The major accomplishments of program members are summarized below:
- Discovery, in 1982, of the first member of the Wnt gene family, Wnt1, as an oncogene in mouse mammary tumors was made by Dr. Nusse (working with Dr. Harold Varmus). Using the Mouse Mammary Tumor Virus (MMTV) for proviral tagging, Dr. Nusse cloned Wnt1 (called int1 at the time) as an integration site and found the Wnt1 gene to be transcriptionally activated. This work demonstrated how MMTV causes breast cancer, uncovered the existence of Wnt genes and led numerous other investigators to using proviral tagging for the discovery of oncogenes.. Many tumors induced by the mouse mammary tumor virus contain a provirus integrated in the same region of the host genome. (Cell 31; 99-109,1982)
- Members of the program have made several subsequent major discoveries in the area of Wnt signaling, including the identification of wingless in Drosophila as the homolog of Wnt1 (Cell 50; 649-657,1987) . This seminal finding opened the field to the use of fly genetics to understand Wnt signaling mechanisms in cancer.
- Following genetic and other approaches, Dr. Nusse's group showed that beta-catenin plays a key role in Wingless signaling (Development 116; 711-9,1992) . This work implicated beta-catenin firmly into the Wnt pathway and suggested that it could act in tumorigenesis as well.
- Together with Dr. Jeremy Nathans' group, a member of the program identified the Frizzled molecules as receptors for Wingless and other Wnts. (Nature 382; 225-30,1996) .
- The first successful purification of active Wnt proteins, showing that they are lipid-modified and act as stem cell growth factors was done by Dr. Nusse's laboratory. This work provides one of the links between stem cell proliferation and cancer cells. (Nature 423; 448-52,2003)
- Members of the program were one of the first to generate monoclonal antibodies to c-erbB2/neu, and established that the gene was overexpressed in a specific subset of human breast cancers (N Engl J Med 319; 1239-45,1988) .

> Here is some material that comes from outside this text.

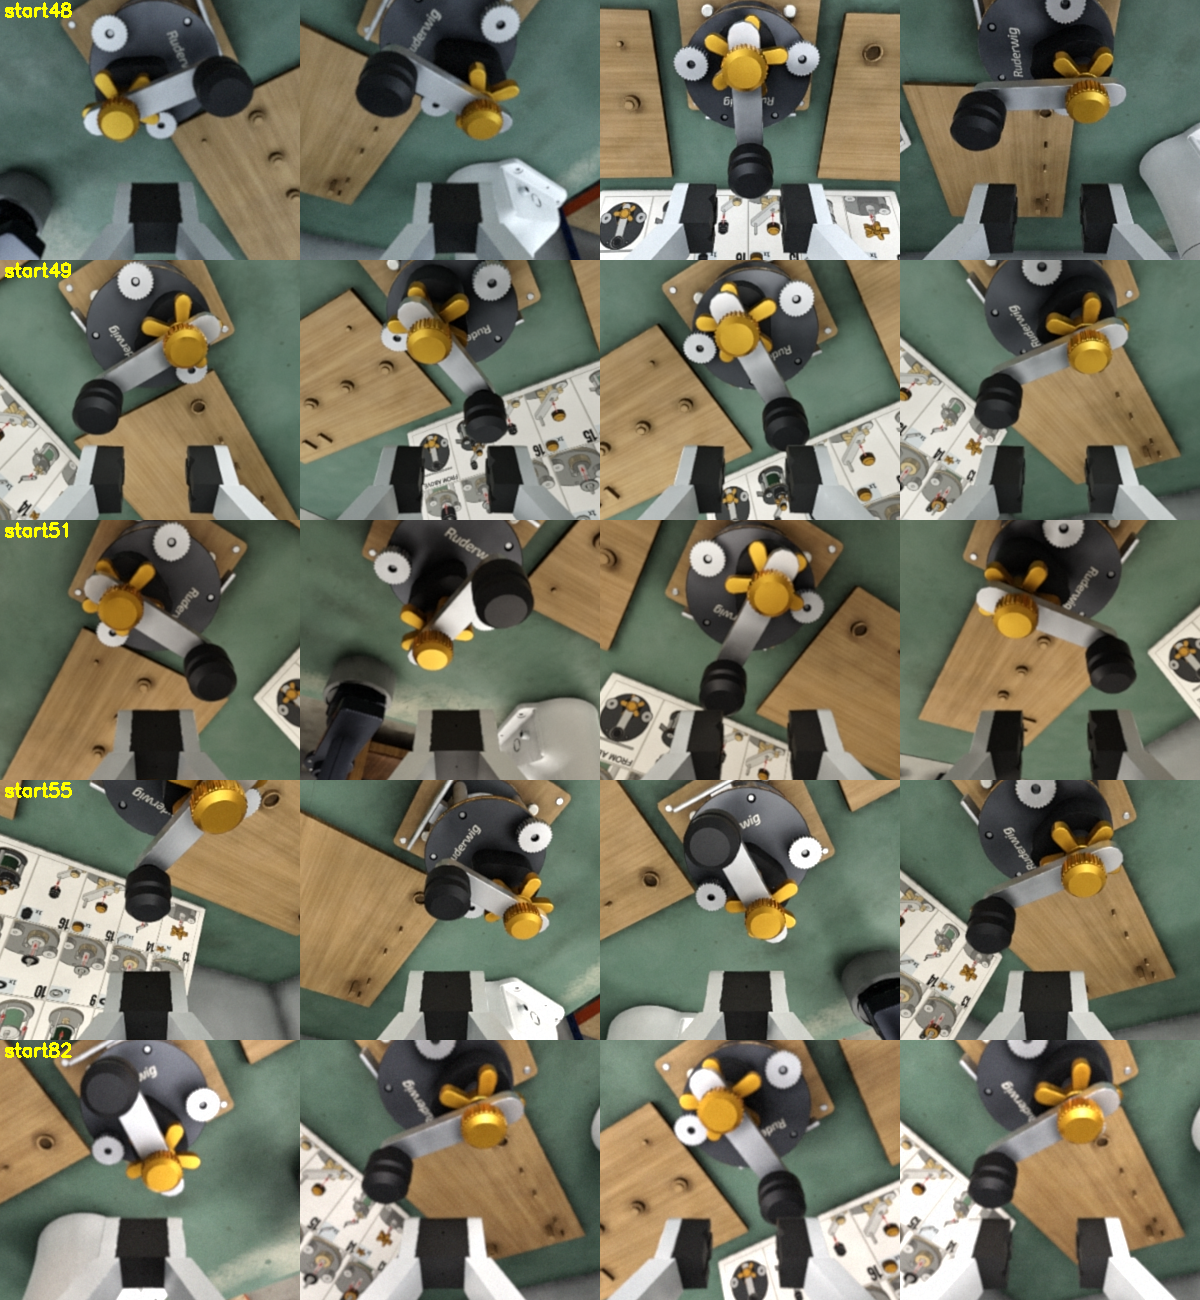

- Dr. Clarke's laboratory was the first to identify cancer stem cells in a solid tumor, breast cancer (Proc Natl Acad Sci U S A 100; 3983-8,2003) . His laboratory has subsequently identified cancer stem cells in other solid tumors. These findings can be exploited to improve the outcome of patients with cancers of epithelial origin, the major cause of cancer-related mortality.
- Members of the program have the first to identify a self-renewal pathway in adult normal stem cells (Nature 423; 302-5,2003) . Identification of these pathways has major implications in normal and malignant stem cell biology. Differences between normal stem cells and cancer stem cells may provide novel therapeutic targets. Inhibition of self-renewal in cancer stem cells but not normal stem cells could result in more effective treatments.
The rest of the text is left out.